C. THE REMEDIES AVAILABLE FOR A VIOLATION OF THIS SECTION ARE THE SAME, REGARDLESS OF THE INJURED PARTY’S RACE, SEX, COLOR, ETHNICITY OR NATIONAL ORIGIN, AS ARE OTHERWISE AVAILABLE FOR A VIOLATION OF THE EXISTING ANTIDISCRIMINATION LAWS OF THIS STATE.
F. FOR THE PURPOSES OF THIS SECTION, “STATE” INCLUDES THIS STATE, A CITY, TOWN OR COUNTY, A PUBLIC UNIVERSITY, INCLUDING THE UNIVERSITY OF ARIZONA, ARIZONA STATE UNIVERSITY AND NORTHERN ARIZONA UNIVERSITY, A COMMUNITY COLLEGE DISTRICT, A SCHOOL DISTRICT, A SPECIAL DISTRICT OR ANY OTHER POLITICAL SUBDIVISION IN THIS STATE.

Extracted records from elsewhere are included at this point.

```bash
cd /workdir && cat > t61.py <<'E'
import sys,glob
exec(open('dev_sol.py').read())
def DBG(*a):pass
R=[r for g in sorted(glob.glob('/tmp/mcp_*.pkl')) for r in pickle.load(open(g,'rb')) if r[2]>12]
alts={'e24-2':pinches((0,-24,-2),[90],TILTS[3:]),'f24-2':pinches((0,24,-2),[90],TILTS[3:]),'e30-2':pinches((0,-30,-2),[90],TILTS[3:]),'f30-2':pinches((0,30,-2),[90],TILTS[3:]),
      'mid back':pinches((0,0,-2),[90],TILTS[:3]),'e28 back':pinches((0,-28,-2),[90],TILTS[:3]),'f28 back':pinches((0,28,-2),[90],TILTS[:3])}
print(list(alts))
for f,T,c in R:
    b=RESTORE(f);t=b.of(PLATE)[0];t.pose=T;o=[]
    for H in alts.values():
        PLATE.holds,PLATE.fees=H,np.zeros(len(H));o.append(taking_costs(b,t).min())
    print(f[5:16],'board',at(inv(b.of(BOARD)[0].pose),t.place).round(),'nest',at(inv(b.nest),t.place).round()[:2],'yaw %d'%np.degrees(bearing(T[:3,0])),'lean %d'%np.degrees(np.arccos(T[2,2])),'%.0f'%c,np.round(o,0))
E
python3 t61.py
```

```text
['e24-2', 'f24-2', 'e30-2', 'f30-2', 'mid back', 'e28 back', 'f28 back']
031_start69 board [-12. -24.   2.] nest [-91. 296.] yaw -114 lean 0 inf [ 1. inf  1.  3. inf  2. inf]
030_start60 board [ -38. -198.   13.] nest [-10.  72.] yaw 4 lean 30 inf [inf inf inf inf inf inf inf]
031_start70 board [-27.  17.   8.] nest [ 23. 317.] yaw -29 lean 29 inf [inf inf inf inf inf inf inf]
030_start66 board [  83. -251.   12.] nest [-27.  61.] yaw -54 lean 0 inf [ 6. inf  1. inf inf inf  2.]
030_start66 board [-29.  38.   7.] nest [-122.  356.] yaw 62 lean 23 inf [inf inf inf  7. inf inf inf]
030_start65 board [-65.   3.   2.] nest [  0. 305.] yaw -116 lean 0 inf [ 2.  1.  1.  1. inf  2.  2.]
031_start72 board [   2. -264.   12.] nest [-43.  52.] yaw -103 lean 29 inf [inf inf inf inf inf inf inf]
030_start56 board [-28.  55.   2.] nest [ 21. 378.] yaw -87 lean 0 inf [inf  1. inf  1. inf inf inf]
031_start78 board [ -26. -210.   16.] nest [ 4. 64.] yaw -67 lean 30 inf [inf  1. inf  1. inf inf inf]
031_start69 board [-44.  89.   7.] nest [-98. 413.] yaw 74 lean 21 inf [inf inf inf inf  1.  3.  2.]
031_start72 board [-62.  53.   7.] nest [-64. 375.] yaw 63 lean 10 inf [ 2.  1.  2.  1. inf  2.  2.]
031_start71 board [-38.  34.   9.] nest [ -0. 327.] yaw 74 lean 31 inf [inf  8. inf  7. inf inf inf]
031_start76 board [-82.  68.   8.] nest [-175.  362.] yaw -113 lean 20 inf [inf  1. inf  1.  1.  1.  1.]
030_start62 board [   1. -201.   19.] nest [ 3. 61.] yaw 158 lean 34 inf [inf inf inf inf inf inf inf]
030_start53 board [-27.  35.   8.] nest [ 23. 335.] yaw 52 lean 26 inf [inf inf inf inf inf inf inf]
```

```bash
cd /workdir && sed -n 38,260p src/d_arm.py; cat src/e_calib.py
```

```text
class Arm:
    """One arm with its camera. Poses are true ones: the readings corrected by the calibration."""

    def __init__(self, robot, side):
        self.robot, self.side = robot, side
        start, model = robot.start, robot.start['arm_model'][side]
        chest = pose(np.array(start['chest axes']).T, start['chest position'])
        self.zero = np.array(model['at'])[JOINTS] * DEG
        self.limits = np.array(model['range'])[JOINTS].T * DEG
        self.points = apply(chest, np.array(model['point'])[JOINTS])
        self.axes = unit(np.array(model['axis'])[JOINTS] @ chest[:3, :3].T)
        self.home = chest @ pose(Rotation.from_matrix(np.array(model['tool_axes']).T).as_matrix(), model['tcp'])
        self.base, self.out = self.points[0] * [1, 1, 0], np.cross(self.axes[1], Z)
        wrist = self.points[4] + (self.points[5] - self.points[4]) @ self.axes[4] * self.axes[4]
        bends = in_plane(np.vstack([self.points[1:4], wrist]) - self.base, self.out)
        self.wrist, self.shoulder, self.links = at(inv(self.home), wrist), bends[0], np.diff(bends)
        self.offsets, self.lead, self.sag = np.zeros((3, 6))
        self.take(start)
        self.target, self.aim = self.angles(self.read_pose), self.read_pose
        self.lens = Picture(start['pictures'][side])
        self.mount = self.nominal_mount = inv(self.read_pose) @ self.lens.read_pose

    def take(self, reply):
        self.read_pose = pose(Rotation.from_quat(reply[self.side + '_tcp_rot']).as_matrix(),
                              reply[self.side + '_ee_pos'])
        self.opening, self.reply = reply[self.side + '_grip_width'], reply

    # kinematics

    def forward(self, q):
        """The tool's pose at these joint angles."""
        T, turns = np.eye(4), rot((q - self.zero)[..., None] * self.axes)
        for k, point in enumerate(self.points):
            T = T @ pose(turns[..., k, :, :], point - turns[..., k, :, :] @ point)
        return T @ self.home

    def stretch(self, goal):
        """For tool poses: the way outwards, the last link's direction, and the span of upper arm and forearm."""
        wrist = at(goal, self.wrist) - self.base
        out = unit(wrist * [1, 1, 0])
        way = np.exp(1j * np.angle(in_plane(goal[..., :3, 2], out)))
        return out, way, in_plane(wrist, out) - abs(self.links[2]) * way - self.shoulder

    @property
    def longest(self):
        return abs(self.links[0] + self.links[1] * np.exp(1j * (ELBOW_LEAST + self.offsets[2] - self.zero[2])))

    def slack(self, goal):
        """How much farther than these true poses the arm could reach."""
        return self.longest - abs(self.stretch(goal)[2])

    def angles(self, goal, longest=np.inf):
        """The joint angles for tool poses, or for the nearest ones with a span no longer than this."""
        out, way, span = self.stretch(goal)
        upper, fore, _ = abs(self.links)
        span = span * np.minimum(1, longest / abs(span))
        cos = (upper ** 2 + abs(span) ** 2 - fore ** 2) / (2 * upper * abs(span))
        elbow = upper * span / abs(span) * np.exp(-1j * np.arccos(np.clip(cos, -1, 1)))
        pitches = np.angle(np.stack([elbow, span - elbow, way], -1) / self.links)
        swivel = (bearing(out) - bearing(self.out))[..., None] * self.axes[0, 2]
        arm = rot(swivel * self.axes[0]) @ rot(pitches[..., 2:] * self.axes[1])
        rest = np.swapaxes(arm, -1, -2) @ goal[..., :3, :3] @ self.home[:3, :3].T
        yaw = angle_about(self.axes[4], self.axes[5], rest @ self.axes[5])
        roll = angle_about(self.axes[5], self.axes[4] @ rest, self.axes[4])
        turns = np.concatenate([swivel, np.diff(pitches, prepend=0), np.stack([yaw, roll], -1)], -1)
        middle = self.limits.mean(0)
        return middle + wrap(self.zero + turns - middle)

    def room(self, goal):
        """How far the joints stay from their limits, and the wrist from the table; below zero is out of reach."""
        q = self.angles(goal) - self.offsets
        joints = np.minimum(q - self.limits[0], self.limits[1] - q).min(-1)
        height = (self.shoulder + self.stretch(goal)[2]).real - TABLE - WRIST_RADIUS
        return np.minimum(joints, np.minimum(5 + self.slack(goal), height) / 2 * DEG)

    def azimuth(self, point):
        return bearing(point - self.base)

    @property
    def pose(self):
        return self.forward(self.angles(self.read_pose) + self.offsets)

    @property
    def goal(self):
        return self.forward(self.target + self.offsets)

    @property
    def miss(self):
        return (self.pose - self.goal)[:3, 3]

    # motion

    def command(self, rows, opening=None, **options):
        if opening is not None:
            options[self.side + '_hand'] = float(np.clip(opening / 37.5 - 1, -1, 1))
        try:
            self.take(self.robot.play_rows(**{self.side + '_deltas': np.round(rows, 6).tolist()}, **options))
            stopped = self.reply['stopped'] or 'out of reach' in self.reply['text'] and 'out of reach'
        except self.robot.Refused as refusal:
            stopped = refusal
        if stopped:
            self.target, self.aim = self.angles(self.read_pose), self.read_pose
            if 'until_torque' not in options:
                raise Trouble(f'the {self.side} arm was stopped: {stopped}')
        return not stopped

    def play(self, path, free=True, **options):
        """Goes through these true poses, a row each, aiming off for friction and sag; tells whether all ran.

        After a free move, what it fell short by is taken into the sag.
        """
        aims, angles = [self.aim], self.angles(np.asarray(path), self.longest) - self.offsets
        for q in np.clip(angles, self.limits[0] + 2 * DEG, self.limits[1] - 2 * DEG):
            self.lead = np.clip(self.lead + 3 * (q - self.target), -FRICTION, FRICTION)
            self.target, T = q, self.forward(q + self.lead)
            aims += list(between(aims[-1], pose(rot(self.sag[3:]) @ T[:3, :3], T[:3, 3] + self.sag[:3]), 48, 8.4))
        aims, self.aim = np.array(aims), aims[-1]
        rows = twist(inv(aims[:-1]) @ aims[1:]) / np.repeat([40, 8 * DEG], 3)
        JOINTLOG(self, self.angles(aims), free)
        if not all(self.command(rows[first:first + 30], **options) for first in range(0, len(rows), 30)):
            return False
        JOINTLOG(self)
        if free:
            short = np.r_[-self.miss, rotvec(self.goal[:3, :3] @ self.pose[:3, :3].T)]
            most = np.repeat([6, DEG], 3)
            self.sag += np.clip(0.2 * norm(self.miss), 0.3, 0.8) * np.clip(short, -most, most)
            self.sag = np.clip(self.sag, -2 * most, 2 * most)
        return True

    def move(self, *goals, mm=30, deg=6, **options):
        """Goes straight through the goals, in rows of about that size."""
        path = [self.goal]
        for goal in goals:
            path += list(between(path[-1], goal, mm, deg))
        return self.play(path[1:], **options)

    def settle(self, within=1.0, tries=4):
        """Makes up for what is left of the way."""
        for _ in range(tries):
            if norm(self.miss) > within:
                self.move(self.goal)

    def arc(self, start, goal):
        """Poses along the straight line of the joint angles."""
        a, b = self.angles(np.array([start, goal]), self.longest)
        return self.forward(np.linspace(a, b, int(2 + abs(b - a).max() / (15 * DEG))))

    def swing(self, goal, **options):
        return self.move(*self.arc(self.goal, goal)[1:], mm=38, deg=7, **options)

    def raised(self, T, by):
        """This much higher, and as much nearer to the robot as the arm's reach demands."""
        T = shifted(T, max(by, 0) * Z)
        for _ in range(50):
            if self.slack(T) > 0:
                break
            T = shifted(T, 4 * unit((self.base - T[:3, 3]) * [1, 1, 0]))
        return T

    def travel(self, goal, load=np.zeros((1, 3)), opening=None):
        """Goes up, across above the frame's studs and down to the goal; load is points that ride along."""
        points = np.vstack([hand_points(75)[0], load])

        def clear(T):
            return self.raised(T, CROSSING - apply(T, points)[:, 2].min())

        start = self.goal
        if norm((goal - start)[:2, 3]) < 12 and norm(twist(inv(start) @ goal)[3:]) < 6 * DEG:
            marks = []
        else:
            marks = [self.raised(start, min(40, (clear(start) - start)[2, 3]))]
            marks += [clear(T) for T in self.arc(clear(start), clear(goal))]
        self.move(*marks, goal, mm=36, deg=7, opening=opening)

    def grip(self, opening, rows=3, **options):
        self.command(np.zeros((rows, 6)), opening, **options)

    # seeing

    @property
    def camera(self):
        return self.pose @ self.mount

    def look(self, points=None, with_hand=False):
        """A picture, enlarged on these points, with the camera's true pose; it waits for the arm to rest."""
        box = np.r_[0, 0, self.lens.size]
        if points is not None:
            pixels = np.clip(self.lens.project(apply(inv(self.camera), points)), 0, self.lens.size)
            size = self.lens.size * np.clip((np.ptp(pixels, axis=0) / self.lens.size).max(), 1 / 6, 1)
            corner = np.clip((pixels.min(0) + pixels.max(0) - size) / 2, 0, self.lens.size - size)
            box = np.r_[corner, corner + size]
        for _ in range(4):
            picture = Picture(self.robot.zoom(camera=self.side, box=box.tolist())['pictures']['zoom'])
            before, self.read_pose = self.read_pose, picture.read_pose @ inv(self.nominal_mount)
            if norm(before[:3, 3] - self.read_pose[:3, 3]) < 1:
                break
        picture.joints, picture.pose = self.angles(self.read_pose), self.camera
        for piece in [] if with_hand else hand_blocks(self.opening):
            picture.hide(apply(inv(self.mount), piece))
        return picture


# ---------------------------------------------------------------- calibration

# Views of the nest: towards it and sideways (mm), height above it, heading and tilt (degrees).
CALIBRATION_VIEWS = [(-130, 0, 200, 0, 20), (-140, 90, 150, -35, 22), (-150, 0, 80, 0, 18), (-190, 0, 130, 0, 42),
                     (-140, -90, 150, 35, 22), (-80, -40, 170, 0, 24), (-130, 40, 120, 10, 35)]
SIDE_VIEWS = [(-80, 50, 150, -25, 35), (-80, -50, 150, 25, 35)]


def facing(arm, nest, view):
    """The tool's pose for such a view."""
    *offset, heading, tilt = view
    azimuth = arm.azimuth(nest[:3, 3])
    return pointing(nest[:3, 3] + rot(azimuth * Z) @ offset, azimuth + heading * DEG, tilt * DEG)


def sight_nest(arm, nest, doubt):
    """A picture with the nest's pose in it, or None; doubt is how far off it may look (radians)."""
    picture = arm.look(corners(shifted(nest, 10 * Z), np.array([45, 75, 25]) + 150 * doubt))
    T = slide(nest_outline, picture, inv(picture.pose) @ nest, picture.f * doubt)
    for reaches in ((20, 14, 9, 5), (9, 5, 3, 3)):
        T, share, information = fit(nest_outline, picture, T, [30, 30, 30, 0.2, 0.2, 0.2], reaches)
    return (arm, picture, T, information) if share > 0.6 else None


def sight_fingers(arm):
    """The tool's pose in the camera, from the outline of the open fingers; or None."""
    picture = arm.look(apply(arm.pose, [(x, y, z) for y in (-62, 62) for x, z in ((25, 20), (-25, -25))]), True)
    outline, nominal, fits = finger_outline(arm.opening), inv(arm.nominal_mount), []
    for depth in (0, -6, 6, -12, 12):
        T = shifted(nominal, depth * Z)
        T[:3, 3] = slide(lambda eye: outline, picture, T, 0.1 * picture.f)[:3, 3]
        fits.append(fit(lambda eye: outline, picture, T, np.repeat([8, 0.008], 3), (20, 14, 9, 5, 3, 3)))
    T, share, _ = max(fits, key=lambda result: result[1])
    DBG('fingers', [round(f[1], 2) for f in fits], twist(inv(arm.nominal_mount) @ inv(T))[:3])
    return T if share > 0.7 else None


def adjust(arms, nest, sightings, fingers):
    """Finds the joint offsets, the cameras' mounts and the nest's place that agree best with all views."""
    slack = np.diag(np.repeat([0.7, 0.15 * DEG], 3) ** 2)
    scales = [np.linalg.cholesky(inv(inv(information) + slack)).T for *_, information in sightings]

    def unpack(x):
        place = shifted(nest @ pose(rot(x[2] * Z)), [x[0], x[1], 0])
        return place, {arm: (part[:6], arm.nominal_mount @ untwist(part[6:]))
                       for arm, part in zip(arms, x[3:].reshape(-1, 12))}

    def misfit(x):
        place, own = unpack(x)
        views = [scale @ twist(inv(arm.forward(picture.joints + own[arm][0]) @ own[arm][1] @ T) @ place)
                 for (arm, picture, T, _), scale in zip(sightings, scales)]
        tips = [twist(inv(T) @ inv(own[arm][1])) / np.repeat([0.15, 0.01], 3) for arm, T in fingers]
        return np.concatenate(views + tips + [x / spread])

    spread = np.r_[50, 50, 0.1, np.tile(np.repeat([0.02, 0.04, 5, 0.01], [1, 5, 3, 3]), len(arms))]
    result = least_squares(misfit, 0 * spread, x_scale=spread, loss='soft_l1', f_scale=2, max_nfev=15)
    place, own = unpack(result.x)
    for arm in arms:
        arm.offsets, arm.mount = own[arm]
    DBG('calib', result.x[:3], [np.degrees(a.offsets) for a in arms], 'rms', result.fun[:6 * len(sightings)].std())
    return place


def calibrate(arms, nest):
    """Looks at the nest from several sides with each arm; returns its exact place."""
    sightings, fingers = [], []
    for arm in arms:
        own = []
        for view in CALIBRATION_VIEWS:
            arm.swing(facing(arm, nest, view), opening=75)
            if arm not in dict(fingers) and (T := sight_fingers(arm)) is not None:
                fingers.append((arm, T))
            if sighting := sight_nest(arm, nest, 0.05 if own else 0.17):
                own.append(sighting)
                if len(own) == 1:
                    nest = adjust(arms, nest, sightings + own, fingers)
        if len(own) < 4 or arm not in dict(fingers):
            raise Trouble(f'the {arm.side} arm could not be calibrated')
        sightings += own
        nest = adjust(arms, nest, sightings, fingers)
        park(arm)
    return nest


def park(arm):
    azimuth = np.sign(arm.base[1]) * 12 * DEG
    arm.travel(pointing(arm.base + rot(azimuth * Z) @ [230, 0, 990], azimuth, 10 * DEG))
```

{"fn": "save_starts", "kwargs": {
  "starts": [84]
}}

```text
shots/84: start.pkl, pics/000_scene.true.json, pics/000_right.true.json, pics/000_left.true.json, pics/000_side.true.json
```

The post continues to present, in super-scary italics, “Student groups that represent certain demographics could lose public funding. Entire departments in the universities could be shut down.” We here at the Lamp are willing to bet ASA a substantial amount of money that this will not happen (no, seriously — hit us up!). This law only dictates that programs be open to persons of all race/ethnicity/gender/etc, not that programs can’t study or focus upon one group. The list of “threatened programs” included here are also allowed under the law, as we see here. One needs only to look at states in which measure like have already passed similar measures to see that public programs similar to the ones listed still exist.
The post concludes with, “ASA encourages all students to educate themselves before going to the polls in November or submitting their early ballot.” On this point, the Lamp agrees — but we encourage said education to include empirical evidence, reputable links, and facts that feature legitimate citations.